The researchers modeled these movements using borehole data, sediment analysis, and computer simulations. Digital elevation models (DEMs) helped reconstruct ancient shorelines, revealing how rivers shifted course and land levels rose or fell due to tectonic activity. One earthquake around 2100 BCE triggered a dramatic flood and buried a Bronze Age settlement under lagoon sediments. Later, in Roman times, that same land had risen enough to support a major road.
These shifts weren’t random, as people didn’t flee the region and just reoriented their lives to fit the new landscape.

The Archaeological Footprint of Earthquakes
Across the Helike plain, excavations have uncovered successive layers of destruction and renewal. In some places, the archaeological strata bear the fingerprint of seismic trauma: walls bent at odd angles, pottery shattered in situ, and, in one haunting case, the skeleton of a man crushed beneath a collapsed building.
One trench revealed evidence of a previously unknown earthquake around 700–680 BCE. The fault line sliced straight through the remains of a large building. Its builders had tried to mitigate risk. The structure stood on solid conglomerate, and the use of tall stone footings suggests an early grasp of seismic stability, but it wasn’t enough.
After the 373 BCE disaster, construction styles changed. Builders favored polygonal stone masonry, which was stronger and more quake-resistant. They adapted again after another major quake in the 1st century BCE, shifting the city eastward.
Later still, in the Roman period, a road cut through the landscape, weaving between ruined walls and workshop foundations. That road would still be visible when the travel writer Pausanias passed through in the 2nd century CE.
Helike wasn’t a ghost city. It was a phoenix.
Myth, Memory, and the Sea God
The ancient Greeks were also curious about what destroyed Helike. But they used different explanations. Aristotle, writing not long after the 373 BCE disaster, suggested that earthquakes came from subterranean winds. Others saw the hand of Poseidon, god of the sea and quakes, whose temple stood in Helike and drew worshipers from across the Greek world. For centuries, sailors claimed to see a bronze statue of the god beneath the waves, trident in hand.
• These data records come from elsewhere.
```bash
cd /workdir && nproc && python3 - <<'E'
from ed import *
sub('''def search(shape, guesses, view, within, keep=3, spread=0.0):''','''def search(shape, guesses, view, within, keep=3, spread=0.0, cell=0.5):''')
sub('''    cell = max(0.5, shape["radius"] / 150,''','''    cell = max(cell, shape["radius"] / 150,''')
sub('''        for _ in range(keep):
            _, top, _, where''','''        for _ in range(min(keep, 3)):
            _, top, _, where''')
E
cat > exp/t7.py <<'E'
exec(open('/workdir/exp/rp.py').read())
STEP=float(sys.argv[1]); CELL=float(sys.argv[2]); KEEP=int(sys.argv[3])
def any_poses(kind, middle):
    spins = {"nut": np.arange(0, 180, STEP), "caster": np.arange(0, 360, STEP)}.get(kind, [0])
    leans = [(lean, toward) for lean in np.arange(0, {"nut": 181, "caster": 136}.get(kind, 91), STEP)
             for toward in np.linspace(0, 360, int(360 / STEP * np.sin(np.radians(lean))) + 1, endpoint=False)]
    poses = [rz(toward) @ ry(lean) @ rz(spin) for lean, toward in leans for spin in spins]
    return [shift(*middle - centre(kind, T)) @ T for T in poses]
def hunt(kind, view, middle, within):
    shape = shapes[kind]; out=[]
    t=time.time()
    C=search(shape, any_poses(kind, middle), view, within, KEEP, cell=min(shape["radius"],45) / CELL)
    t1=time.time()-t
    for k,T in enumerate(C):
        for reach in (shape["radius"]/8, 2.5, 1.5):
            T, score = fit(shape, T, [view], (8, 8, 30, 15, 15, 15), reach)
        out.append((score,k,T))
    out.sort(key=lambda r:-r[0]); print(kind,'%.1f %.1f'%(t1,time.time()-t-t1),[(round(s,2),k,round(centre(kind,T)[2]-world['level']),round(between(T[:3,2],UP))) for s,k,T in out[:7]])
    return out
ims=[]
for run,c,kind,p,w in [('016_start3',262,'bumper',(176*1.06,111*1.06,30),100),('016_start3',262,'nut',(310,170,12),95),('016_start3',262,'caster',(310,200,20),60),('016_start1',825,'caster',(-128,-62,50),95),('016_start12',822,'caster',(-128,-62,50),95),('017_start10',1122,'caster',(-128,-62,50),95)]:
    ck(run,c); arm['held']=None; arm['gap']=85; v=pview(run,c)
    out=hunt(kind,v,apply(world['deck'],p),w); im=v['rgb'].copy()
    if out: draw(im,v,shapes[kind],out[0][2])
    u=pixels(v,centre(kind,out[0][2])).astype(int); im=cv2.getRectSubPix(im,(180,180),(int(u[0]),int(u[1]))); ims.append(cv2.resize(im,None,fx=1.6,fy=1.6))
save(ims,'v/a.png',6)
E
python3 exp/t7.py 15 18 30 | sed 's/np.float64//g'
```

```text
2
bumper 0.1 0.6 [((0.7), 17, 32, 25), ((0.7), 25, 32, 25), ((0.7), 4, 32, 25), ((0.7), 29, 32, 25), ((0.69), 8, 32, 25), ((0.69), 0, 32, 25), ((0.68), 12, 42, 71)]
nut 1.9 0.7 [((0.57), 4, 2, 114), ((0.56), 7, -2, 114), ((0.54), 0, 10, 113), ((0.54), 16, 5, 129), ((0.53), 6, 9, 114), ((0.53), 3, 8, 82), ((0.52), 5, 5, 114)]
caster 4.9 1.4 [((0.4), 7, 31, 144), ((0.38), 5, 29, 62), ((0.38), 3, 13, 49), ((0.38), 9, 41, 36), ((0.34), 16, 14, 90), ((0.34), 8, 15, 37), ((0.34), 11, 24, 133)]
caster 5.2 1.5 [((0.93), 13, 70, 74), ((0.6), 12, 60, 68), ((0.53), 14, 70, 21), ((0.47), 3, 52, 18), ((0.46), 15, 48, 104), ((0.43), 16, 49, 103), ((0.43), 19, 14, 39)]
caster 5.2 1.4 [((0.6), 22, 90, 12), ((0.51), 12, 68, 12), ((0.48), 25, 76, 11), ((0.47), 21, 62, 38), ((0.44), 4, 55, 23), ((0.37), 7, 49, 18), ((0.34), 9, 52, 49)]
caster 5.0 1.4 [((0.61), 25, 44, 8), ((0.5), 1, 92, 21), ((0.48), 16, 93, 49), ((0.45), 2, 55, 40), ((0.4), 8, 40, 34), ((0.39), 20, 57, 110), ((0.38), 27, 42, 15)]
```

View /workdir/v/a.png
According to Greek historian Diodorus Siculus, Helike’s fall came swiftly: “A wave towering even higher washed away and drowned all the inhabitants and their native lands.” Later accounts said only the treetops of Poseidon’s sacred grove remained above water.
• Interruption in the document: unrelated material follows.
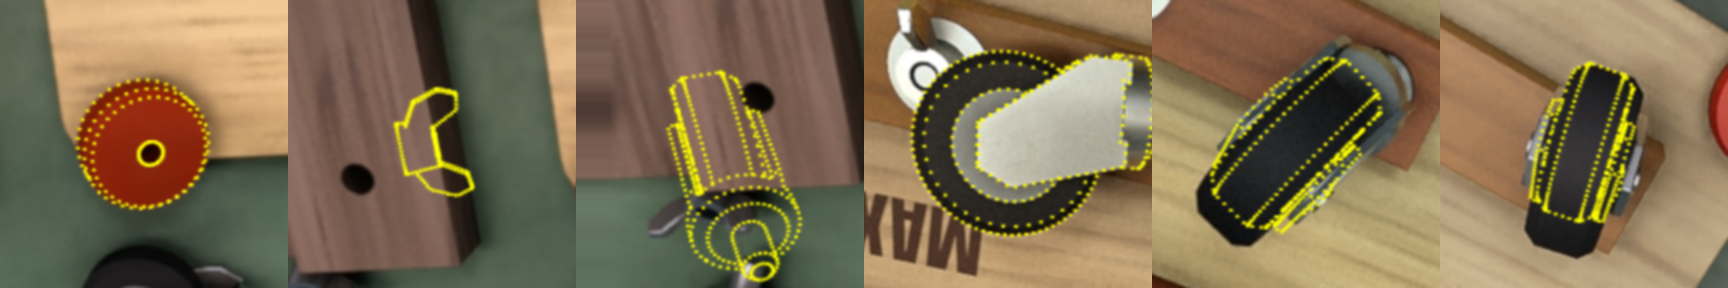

But the Helike Project has found no evidence of a city permanently lost to the sea. Instead, they found a landscape in flux: earthquakes tilting the terrain, rivers changing course, lakes forming and drying. It’s possible that the 373 BCE “tsunami” may have included massive inland flooding, triggered by earthquake-dammed rivers—a theory supported by the region’s history of landslide-induced floods.

Lessons from the Past
What makes this study stand out is not just the detail of its geological reconstructions, but the richness of its human story. Helike’s residents responded to disaster not with despair, but with ingenuity. They improvised, adapted, overcame.
Their city was a shifting idea tied to a place—but not tied to any one building or layout. This flexibility, the authors argue, is the essence of resilience. It’s a concept modern planners might take to heart, especially in coastal zones vulnerable to sea-level rise and seismic risk.
In a world increasingly shaken by environmental instability, Helike’s long history offers a quiet but powerful message: resilience doesn’t always mean bouncing back. Sometimes, it means shifting course.
As the researchers write, “The Helike society consistently demonstrated resilience against destruction. It could be said that having confronted for generations with major environmental risks, society learned from past experience and formulated efficacious solutions.”
More than a buried ruin, Helike is now a parable—of loss, endurance, and the long memory of the land.